ROANOKE TIMES 
                      Copyright (c) 1996, Roanoke Times

DATE: Saturday, November 23, 1996            TAG: 9611250009
SECTION: VIRGINIA                 PAGE: C-1  EDITION: METRO 
SOURCE: LAURENCE HAMMACK STAFF WRITER


NORFOLK SOUTHERN'S SURVEILLANCE DOESN'T HELP IT WIN INJURY CASE

When Timothy Hayslett said he suffered a career-ending injury while working for Norfolk Southern Corp., the railroad didn't just take his word for it.

After Hayslett claimed in a $1.5 million lawsuit that his injury was the result of unsafe working conditions, the railroad put one of its detectives on his trail.

From a hiding spot across Brambleton Avenue, the detective used a video camera to capture Hayslett - who said he could not work at any job because of pain from a back injury - working on and off at a Roanoke garage.
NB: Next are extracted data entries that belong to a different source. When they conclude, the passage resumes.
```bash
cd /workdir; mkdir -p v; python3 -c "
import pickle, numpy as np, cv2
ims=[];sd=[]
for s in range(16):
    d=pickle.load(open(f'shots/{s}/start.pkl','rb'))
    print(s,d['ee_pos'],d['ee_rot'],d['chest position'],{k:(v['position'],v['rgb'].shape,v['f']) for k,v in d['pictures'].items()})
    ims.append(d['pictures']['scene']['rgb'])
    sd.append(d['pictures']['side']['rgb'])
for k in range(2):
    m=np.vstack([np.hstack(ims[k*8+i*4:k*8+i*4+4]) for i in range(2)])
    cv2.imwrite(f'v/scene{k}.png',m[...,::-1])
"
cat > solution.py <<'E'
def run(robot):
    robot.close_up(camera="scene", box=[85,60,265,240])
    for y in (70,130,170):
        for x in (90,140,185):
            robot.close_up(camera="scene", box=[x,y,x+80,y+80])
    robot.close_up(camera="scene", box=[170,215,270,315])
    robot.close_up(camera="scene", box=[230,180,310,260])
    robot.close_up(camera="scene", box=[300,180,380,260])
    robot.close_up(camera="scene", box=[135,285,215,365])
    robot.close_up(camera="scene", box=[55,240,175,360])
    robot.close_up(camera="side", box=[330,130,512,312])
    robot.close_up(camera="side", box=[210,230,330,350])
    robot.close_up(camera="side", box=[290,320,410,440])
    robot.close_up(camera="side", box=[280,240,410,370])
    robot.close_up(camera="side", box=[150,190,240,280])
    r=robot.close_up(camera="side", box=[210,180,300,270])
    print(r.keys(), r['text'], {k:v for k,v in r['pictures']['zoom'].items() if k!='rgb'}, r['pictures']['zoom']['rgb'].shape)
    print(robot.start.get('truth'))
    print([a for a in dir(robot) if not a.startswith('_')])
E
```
But after watching the videotape during a three-day trial in Roanoke Circuit Court, a jury on Thursday night still decided to award Hayslett $441,000.

James Johnson, a Roanoke lawyer who represented the railroad, admitted that the videotape didn't show "anything as dramatic as a handstand or a backflip."

But after watching Hayslett perform a number of jobs at the garage, Johnson told the jury, "you will be able to make up your own minds about the legitimacy of his complaint that he can't work at anything."

The videotape shows Hayslett, 29, bending and squatting to replace a tail light on his truck, using power tools, sweeping the area in front of the garage and washing the windshield of a car.

"Surely he can work at something," Johnson said. "He should not be permitted to just write himself off."

But Hayslett testified that he was not working as an employee of the garage, and that he could not have done the activity captured on the videotape full time. The garage was owned by a friend, he said, and doing odd jobs there was a way to relieve his boredom while recovering from two back surgeries.

"There's no proof that he can do heavy work or lifting for an extended period of time," said Hayslett's attorney, Randy Appleton.

Hayslett, who is from Eagle Rock, testified that he ruptured a disc in his back three years ago while building hopper cars in the railroad's shops. The injury happened when Hayslett was trying to guide an 884-pound metal beam down an incline, onto a work table.

Bob Auman, a spokesman for Norfolk Southern, declined to say how often and in what types of cases the railroad uses surveillance to investigate employees who have filed lawsuits against it.

"Surveillance is nothing new in investigating claims and crimes against the rail industry" - or any other industry, Auman said.

"The primary purpose is to verify that a person does in fact have an injury or a disability that he claims to have."